Supreme Court Justice Ruth Bader Ginsburg has no plans to retire, and she also has no plans to stay quietly on the sidelines. In an interview with the New York Times, she called the current Court “one of the most activist courts in history.”
Unless they have a book to sell, Supreme Court justices rarely give interviews. Justice Ginsburg has given several this summer, perhaps in reaction to calls from some liberals that she step down in time for President Obama to name her successor.
On Friday, she said repeatedly that the identity of the president who would appoint her replacement did not figure in her retirement planning.

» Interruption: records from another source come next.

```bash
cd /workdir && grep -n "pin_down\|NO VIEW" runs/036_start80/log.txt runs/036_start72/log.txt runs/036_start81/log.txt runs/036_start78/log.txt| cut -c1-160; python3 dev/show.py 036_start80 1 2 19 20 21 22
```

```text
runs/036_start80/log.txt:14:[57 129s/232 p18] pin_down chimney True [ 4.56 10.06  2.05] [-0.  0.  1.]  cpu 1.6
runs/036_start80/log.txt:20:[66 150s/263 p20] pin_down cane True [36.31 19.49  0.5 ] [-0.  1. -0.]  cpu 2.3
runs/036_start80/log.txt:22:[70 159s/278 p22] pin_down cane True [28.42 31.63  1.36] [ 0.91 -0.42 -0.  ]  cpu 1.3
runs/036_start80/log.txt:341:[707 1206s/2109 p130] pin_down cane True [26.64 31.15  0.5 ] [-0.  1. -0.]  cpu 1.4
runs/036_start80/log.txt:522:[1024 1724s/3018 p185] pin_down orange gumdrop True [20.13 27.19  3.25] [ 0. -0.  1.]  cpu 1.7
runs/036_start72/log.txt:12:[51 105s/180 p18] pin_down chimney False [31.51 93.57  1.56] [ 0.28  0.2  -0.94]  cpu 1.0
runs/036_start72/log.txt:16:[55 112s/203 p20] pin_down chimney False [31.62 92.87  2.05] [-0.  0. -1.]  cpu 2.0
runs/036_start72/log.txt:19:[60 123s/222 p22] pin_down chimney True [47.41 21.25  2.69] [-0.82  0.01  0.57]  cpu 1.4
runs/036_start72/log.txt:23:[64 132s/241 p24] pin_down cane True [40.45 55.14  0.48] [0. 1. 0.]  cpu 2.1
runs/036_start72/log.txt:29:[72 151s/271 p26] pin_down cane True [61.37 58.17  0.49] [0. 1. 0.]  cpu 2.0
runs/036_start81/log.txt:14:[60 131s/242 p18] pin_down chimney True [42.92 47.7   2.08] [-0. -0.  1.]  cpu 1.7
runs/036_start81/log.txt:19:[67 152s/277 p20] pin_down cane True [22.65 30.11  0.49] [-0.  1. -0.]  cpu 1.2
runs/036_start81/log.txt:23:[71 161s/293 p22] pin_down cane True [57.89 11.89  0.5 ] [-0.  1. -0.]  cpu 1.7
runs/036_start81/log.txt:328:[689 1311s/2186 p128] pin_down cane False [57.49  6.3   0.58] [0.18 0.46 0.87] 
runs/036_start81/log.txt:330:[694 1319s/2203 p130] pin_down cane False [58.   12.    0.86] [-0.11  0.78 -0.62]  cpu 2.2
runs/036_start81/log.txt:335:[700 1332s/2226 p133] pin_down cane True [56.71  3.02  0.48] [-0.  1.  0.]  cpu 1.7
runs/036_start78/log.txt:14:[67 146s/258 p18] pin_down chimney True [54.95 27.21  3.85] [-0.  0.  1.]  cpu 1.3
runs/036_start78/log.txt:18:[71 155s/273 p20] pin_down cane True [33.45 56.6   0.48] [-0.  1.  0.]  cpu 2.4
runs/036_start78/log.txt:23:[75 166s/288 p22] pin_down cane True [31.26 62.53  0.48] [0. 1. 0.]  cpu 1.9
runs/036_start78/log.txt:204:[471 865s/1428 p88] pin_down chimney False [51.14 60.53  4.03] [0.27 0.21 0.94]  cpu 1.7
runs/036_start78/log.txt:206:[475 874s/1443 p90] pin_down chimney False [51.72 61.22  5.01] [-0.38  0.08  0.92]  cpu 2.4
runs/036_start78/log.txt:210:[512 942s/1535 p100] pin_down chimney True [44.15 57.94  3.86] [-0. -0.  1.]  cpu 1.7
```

“There will be a president after this one, and I’m hopeful that that president will be a fine president,” she said.
Were Mr. Obama to name Justice Ginsburg’s successor, it would presumably be a one-for-one liberal swap that would not alter the court’s ideological balance. But if a Republican president is elected in 2016 and gets to name her successor, the court would be fundamentally reshaped.
Justice Ginsburg has survived two bouts with cancer, but her health is now good, she said, and her work ethic exceptional. There is no question, on the bench or in chambers, that she has full command of the complex legal issues that reach the court.
Her age has required only minor adjustments.
“I don’t water-ski anymore,” Justice Ginsburg said. “I haven’t gone horseback riding in four years. I haven’t ruled that out entirely. But water-skiing, those days are over.”
Justice Ginsburg, who was appointed by President Bill Clinton in 1993, said she intended to stay on the court “as long as I can do the job full steam, and that, at my age, is not predictable.”
“I love my job,” she added. “I thought last year I did as well as in past terms.”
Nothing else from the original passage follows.